Between each house stretched a discreet square of landscaping, wide enough to foster the illusion of privacy without eating up too much acreage. Behind the row of houses to the east was a large empty meadow and then the woods. Kingsfield was surrounded by both state parks and wilderness areas, and despite the uptown airs of New Dominion, this was rural Massachusetts with ten percent of the population living below the poverty line. Some people in these remote areas went entire weeks without seeing another human. The deep woods provided home to deer, bobcats, otters, raccoons, and occasionally larger critters like bear and moose. Jason even remembered stories of a local hunter bagging a Russian boar one autumn.

The real predator haunting these woodlands had not been four-footed.

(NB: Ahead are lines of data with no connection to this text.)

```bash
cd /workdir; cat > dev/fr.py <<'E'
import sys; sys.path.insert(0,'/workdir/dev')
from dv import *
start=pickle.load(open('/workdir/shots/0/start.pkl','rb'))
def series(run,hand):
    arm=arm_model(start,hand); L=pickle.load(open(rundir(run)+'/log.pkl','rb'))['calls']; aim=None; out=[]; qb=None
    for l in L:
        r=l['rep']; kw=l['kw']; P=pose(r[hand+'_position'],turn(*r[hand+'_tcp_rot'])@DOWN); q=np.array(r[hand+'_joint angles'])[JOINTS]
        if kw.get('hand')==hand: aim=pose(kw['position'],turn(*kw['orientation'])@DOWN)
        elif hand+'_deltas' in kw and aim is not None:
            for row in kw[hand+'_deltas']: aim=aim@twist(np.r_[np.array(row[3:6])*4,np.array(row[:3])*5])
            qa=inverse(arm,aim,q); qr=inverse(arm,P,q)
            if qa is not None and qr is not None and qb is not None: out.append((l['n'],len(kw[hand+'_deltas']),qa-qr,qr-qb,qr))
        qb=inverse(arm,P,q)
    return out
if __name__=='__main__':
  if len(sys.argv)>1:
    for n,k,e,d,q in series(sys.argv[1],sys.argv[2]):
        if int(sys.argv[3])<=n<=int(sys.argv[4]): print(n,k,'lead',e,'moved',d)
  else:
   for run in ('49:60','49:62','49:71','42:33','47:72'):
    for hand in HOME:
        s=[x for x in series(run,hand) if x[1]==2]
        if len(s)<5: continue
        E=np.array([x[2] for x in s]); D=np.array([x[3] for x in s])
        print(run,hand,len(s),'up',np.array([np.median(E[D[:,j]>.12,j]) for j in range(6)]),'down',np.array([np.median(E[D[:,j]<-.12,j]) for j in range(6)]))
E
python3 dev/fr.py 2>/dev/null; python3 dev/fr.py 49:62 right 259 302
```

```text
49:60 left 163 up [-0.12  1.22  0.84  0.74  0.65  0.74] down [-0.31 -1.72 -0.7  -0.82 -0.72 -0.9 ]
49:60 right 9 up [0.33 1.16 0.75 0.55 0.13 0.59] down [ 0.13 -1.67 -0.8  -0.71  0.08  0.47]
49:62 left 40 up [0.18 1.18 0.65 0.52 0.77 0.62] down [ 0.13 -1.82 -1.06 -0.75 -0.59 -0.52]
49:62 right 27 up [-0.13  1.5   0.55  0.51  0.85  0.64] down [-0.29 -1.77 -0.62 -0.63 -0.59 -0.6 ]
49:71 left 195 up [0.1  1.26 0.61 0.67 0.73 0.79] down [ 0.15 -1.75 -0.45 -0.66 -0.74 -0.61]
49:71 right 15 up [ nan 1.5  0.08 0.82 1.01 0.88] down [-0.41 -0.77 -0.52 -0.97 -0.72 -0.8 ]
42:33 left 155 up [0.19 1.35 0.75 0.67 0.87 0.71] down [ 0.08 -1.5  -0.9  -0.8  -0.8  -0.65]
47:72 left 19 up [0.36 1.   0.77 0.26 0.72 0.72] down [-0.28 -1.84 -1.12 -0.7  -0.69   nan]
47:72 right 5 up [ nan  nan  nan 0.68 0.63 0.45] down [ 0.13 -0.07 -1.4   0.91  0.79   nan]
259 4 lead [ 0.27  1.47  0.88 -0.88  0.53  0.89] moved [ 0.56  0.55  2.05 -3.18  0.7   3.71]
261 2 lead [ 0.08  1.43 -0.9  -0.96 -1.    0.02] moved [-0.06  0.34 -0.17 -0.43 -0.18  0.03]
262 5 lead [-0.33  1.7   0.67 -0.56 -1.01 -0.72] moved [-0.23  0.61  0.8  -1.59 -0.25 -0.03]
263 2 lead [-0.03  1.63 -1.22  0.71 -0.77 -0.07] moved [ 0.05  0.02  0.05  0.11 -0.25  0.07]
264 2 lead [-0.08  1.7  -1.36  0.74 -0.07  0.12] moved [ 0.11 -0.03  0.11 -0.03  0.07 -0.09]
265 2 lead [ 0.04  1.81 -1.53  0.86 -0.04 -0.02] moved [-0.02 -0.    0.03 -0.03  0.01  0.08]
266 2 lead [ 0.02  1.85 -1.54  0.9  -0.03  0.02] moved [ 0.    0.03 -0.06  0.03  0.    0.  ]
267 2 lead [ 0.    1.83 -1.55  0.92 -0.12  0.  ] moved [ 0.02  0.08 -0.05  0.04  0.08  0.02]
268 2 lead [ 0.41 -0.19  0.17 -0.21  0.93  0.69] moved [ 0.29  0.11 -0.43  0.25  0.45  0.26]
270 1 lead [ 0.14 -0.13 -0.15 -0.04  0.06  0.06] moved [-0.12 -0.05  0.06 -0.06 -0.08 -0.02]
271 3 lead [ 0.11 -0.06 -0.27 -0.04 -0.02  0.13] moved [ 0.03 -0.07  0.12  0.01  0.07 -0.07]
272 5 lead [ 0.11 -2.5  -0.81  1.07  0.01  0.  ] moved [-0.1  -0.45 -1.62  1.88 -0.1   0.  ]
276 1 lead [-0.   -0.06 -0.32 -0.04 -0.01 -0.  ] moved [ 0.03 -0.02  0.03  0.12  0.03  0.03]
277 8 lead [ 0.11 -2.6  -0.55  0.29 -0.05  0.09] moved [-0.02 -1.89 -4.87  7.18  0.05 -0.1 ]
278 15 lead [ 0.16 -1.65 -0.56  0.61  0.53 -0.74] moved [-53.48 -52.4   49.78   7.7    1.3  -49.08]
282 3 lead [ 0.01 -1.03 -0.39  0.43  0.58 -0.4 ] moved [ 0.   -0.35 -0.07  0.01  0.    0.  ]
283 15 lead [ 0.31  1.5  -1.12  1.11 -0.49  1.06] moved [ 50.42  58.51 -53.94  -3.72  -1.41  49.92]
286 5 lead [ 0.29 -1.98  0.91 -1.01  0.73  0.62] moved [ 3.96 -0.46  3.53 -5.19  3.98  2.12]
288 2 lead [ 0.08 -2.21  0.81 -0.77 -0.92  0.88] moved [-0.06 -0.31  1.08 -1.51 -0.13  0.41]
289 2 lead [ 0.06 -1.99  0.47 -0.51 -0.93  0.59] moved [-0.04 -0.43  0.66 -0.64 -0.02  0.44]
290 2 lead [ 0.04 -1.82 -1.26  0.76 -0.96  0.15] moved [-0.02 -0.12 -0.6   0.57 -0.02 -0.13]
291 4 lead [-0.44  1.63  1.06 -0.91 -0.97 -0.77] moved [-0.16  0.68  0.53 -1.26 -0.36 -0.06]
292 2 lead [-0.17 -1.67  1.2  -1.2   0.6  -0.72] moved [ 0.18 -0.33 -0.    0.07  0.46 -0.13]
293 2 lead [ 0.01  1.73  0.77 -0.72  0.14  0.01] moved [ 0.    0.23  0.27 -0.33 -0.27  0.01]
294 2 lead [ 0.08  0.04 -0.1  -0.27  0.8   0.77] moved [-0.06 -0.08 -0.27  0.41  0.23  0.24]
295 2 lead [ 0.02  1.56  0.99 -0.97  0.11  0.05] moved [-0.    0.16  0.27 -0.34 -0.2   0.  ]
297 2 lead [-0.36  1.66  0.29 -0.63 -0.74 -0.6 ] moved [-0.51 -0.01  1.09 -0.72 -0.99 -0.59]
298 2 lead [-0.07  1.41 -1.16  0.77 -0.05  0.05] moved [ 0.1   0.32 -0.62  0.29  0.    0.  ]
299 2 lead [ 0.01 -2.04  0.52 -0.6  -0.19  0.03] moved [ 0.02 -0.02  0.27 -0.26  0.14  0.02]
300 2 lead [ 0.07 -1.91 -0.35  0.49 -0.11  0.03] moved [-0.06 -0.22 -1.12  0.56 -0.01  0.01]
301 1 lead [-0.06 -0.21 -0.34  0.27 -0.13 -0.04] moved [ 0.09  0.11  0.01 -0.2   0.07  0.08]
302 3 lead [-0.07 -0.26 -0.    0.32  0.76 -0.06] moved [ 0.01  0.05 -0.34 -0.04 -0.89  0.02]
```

“Chief Gervase,” Kennedy called.

A man in uniform—medium height, trim and fit as a career soldier—turned from the insignia-decorated circle of men he was speaking to. Just for an instant his weary, strained expression relaxed into surprised relief. “Special Agent Kennedy. You came.”

Until that moment, the only face Jason had recognized had been Boxner’s, but he remembered Police Chief Gervase.

Back then he had been Officer Gervase, not Chief. The then-Chief of Kingsfield, Rudy Kowalski, had been a bluff and beefy man, well-suited to appeasing the town fathers and keeping rowdy teenagers in line. He had been completely out of his depth when the slaughter began. But that had come later. When Honey had been murdered, everybody believed it was a lightning strike. It could never happen twice.

Then Theresa Nolan had been killed. Then Ginny Chapin and Jody Escobar. And so it had gone. Seven girls in all. Jason’s understanding was Kowalski had voluntarily resigned and the village council had promptly filled his shoes with able and ambitious Officer Gervase. Sixteen years later Gervase was a well-preserved sixty, looking forward to his own retirement. He had gray eyes, a tidy Van Dyke beard, and the perpetual tan of someone who spent a lot of time outdoors.